Tears welled in her eyes. Angrily she dashed them. Enough! She must pull herself out of this mire of grief and self-pity.
Some day soon she would do better, she promised herself. She’d wake to a new day without the constant, crushing weight of sadness on her chest. But for now, she would fix her mind only on the pure intensity of the hue in the flower before her.
A soft rap sounded at the door. For an instant, her spirits soared before the realisation settled like a rock in her gut. It couldn’t be Everitt. It would never again be Everitt.
She took a deep breath as Sands, her butler, bowed himself in. ‘Sorry to disturb you, madam, but…well, ’tis nearly a month since the beginning of the quarter and none of the staff have yet been paid. I’ve tried to stifle their grumbling, knowing how overset you’ve been, but it would be best if you would take care of compensating them.’
Elizabeth stared at Sands as if he’d been speaking in tongues. ‘Compensating them?’ she echoed blankly.
‘Normally the staff are paid at the start of every quarter,’ he explained patiently. ‘From a cache of coins the master kept in the locked chest in the bookroom.’
Naturally the servants would be wanting their money. But she’d had no idea about quarter day, nor had she the faintest notion what amounts were owed to the various members of her household.
Where could she find such information?
‘Madam?’ Sands prompted, recalling her attention. ‘I suppose I could go and ask Miss Amelia—’
‘No, you were right to come to me,’ Elizabeth interrupted. ‘Miss Lowery must have absolute rest, the physician said, if she is to recover from her attack. Of course everyone must be paid. Thank you for bringing the matter to my attention.’
His task accomplished, the butler turned to leave. ‘Oh, Sands!’ she recalled him. ‘Are there…any coins in the master’s chest at present?’
‘I have no idea, ma’am.’
‘Very wel
l. And…do you know where my husband kept the key?’
‘I believe it is in the top-right drawer of his desk, Mrs Lowery.’
‘The…the amount of each person’s salary,’ she continued, painfully embarrassed by her ignorance. ‘Where might I find that?’
‘I expect it would be recorded in one of the ledgers on the master’s desk. Or his man of business might have a list. Would you like nuncheon served in an hour?’
Numbly she nodded. ‘In an hour. Yes, that would be fine.’
Sympathy in his eyes, the butler bowed again and went out, softly closing the door behind him. Elizabeth put down the brush she was still holding and sank into a chair.
What if she could not find the right ledger? What if there was no more money in the chest? How was she to obtain more? Oh, she did not want to deal with this!

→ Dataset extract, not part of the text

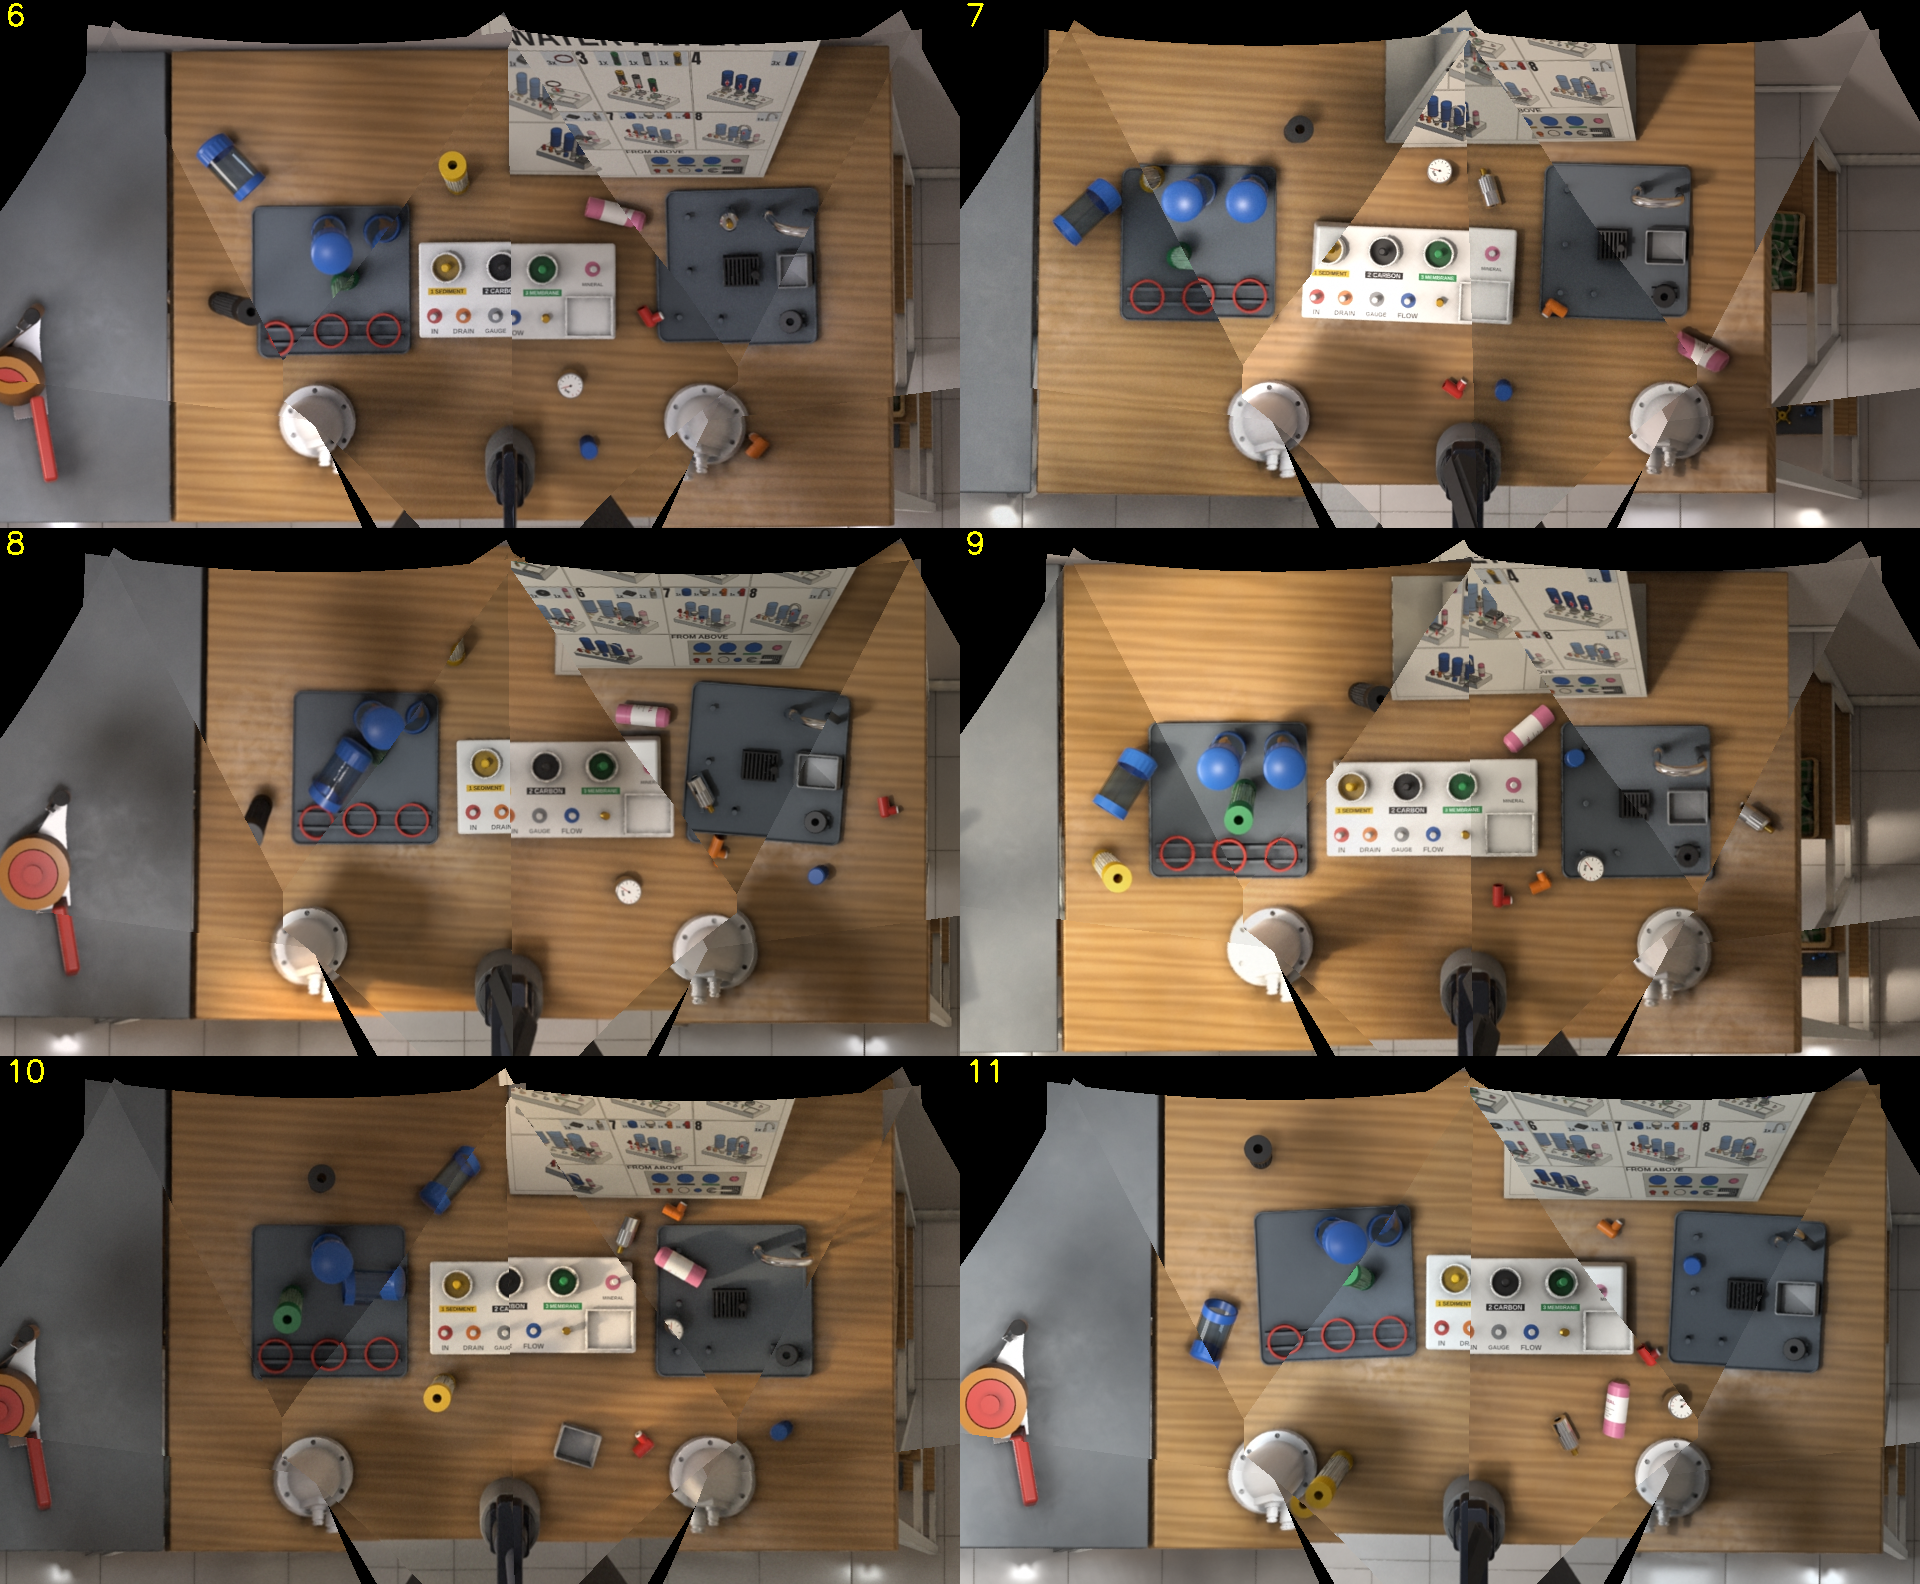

If only, after her marriage to Everitt, she had insisted upon taking over some of the housekeeping duties Miss Lowery performed so well, she wouldn’t be this lost and unprepared. But one look at Amelia’s anxious face as she curtsied to Elizabeth when the newly-wedded couple arrived in London, the elderly spinster’s fingers twisting nervously in the fabric of her gown as she assured Elizabeth she quite understood the new bride would want to assume the management of her own household, and Elizabeth knew she could never wrest away from her husband’s poor relation the task that gave her such satisfaction. Especially not after Everitt confided to her that, the Lowery family possessing few close kinsmen, Amelia Lowery really had nowhere else to go.
Which brought her back to her present problem. She drew a shuddering breath.
It was only a list of employees. It was only a supply of coin. She could manage this. She could.